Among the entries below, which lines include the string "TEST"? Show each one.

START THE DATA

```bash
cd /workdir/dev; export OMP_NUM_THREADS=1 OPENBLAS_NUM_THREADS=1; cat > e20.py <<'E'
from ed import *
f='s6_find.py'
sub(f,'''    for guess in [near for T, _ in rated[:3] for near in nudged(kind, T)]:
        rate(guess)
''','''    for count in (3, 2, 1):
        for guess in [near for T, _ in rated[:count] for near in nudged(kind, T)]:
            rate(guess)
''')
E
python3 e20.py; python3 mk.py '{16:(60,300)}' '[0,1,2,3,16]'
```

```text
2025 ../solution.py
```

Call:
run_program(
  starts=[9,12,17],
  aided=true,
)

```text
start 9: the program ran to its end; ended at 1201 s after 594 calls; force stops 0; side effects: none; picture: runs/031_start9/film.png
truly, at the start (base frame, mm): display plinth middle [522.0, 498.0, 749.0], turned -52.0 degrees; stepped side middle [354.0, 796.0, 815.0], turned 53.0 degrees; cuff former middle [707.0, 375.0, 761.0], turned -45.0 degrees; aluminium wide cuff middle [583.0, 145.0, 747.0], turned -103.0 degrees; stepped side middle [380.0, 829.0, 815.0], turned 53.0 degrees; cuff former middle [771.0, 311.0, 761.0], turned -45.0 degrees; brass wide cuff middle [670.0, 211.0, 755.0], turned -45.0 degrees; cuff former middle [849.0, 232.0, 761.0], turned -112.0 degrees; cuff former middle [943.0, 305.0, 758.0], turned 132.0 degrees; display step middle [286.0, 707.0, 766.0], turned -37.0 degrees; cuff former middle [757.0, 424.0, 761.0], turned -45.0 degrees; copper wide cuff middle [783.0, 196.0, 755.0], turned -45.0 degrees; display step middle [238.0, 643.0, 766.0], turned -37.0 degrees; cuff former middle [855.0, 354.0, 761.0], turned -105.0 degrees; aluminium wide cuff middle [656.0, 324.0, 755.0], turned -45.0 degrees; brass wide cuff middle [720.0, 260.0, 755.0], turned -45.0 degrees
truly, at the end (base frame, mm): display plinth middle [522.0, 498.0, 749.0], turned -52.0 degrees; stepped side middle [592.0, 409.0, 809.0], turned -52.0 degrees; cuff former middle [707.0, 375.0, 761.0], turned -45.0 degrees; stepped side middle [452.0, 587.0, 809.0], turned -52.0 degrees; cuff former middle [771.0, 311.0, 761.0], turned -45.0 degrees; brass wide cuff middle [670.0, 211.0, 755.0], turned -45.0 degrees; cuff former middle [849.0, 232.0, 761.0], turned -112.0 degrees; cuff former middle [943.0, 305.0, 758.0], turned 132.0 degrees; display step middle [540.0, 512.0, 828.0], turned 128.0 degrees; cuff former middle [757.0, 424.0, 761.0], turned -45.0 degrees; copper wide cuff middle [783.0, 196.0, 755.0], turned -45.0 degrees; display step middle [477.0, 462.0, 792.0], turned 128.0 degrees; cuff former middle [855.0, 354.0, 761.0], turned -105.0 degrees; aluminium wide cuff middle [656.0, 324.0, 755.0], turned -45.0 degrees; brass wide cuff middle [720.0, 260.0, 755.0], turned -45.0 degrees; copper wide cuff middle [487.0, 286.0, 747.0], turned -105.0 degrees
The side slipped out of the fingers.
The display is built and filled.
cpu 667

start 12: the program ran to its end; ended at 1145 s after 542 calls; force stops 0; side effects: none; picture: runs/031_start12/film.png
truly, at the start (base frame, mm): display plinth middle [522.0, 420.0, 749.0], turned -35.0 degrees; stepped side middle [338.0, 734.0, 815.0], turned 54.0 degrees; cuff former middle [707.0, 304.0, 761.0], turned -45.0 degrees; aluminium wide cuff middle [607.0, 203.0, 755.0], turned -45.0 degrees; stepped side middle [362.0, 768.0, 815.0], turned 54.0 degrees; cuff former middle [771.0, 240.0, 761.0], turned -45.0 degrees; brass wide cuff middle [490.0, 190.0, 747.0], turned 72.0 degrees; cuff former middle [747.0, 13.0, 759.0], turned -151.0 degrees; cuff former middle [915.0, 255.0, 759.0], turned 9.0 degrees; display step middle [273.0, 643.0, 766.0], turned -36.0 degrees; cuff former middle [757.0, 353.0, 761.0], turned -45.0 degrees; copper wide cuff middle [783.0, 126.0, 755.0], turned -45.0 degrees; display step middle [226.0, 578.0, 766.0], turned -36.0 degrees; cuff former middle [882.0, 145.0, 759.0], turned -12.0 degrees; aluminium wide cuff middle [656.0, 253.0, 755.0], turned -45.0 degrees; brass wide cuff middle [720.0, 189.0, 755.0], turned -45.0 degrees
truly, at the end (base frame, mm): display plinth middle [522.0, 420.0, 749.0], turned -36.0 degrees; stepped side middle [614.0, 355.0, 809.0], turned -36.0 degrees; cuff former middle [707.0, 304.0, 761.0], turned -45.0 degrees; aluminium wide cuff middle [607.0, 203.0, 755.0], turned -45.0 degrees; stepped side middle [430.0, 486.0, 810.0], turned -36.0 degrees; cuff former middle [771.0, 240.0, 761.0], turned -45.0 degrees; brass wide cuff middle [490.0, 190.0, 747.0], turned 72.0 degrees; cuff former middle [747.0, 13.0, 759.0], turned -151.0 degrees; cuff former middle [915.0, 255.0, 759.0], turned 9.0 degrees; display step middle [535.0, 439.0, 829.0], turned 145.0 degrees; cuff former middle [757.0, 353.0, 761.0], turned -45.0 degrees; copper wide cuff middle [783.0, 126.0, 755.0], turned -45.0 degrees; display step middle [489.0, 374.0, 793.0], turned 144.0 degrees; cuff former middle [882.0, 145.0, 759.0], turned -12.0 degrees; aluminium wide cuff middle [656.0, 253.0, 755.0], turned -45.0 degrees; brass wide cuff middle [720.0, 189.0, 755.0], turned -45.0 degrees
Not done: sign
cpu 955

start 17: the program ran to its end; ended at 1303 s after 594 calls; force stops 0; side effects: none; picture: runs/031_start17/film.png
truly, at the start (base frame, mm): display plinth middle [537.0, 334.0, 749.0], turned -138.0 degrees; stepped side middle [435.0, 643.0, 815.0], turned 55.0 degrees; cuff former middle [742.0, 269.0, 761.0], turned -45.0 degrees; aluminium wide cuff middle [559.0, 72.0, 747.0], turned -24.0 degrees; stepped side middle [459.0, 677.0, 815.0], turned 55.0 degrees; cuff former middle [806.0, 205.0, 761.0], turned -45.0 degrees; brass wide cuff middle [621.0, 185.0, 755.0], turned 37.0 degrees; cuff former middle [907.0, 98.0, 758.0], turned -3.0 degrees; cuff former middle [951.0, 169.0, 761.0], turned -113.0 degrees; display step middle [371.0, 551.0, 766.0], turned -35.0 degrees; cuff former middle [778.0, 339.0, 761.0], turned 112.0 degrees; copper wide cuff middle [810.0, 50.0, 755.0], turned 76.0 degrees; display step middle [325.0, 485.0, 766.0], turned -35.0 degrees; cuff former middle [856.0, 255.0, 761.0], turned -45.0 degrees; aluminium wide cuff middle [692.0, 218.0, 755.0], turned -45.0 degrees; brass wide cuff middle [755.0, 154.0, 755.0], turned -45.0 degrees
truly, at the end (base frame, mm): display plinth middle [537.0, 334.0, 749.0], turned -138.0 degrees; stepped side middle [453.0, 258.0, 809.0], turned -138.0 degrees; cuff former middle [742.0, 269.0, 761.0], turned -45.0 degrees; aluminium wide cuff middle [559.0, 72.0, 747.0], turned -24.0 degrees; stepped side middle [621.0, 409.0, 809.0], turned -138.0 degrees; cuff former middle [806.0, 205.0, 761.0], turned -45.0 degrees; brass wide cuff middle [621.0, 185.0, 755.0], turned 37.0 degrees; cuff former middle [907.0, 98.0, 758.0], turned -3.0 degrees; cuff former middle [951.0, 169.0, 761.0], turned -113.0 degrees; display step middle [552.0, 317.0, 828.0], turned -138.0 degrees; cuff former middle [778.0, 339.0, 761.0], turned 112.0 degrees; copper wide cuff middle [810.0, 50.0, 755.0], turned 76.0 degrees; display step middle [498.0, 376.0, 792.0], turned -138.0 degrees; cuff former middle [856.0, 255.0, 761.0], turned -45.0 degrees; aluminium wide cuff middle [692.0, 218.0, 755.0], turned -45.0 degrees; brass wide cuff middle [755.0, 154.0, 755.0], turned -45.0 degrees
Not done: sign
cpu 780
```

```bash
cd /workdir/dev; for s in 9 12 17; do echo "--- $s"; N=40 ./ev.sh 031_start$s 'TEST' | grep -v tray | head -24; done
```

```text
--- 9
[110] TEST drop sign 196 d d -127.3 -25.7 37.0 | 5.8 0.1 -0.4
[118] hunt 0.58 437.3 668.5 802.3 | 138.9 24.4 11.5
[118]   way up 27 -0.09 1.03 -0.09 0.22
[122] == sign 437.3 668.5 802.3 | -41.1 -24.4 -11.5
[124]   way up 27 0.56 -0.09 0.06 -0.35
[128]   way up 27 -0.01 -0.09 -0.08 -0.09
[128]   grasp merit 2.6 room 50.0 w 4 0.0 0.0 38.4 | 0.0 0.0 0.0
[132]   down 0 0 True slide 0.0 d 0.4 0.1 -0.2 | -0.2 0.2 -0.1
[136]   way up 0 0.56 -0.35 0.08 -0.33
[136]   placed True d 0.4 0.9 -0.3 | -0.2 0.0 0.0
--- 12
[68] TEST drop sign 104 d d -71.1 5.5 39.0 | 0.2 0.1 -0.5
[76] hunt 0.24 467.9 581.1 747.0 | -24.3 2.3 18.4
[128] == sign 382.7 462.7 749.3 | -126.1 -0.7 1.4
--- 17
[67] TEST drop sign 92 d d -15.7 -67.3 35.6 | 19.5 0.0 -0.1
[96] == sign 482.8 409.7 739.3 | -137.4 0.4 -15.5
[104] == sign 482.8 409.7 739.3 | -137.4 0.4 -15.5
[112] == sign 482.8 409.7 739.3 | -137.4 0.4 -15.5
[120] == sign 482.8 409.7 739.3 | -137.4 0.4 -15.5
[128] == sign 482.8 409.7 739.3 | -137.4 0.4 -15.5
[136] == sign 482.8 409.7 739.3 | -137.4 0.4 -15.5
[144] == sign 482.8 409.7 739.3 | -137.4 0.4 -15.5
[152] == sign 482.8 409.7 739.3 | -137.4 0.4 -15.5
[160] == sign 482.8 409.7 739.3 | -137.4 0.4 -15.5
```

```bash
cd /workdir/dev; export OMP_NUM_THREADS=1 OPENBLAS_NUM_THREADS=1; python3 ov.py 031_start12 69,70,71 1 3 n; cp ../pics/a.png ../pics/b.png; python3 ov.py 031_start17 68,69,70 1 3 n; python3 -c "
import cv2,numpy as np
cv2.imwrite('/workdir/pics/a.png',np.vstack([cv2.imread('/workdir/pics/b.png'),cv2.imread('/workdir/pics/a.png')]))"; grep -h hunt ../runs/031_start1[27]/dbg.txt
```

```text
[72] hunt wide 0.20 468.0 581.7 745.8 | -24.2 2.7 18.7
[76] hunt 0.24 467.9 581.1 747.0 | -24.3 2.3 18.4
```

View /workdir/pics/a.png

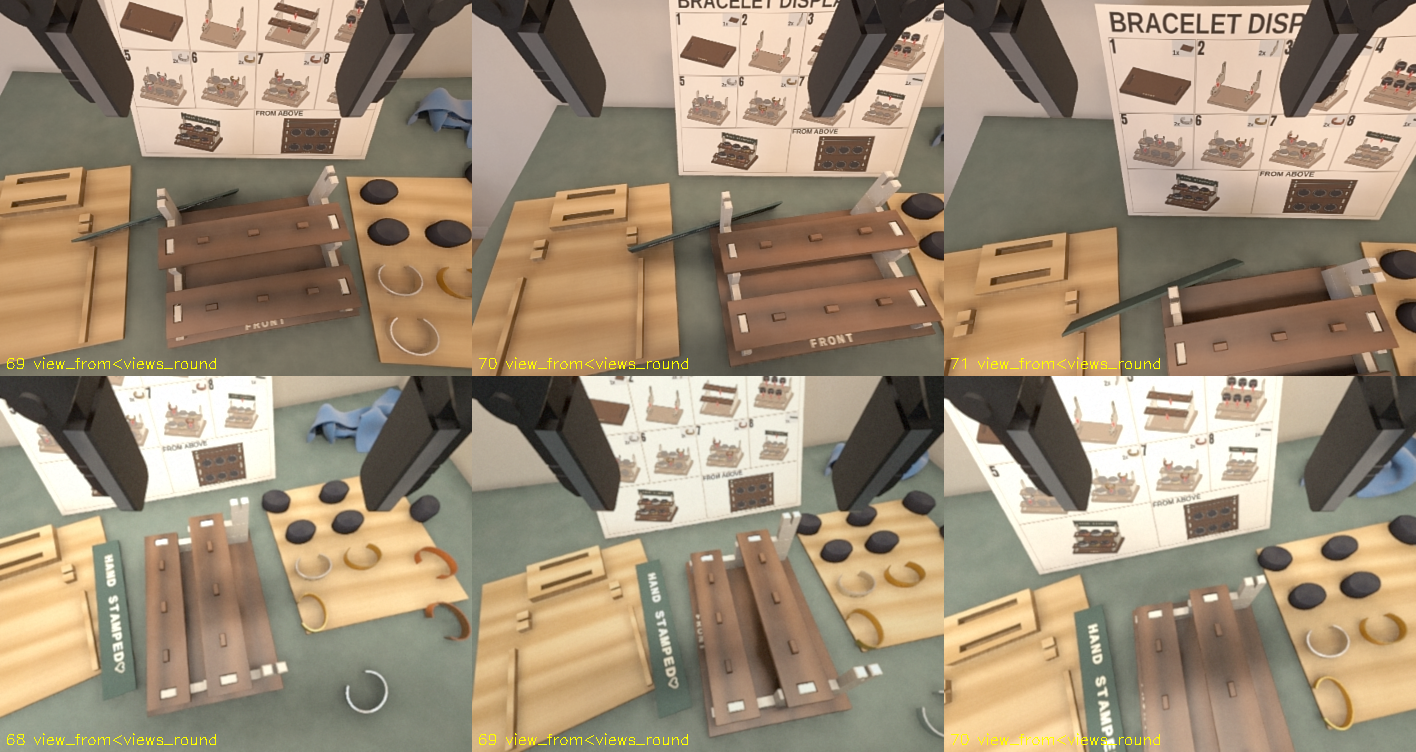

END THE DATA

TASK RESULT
cd /workdir/dev; for s in 9 12 17; do echo "--- $s"; N=40 ./ev.sh 031_start$s 'TEST' | grep -v tray | head -24; done
[110] TEST drop sign 196 d d -127.3 -25.7 37.0 | 5.8 0.1 -0.4
[68] TEST drop sign 104 d d -71.1 5.5 39.0 | 0.2 0.1 -0.5
[67] TEST drop sign 92 d d -15.7 -67.3 35.6 | 19.5 0.0 -0.1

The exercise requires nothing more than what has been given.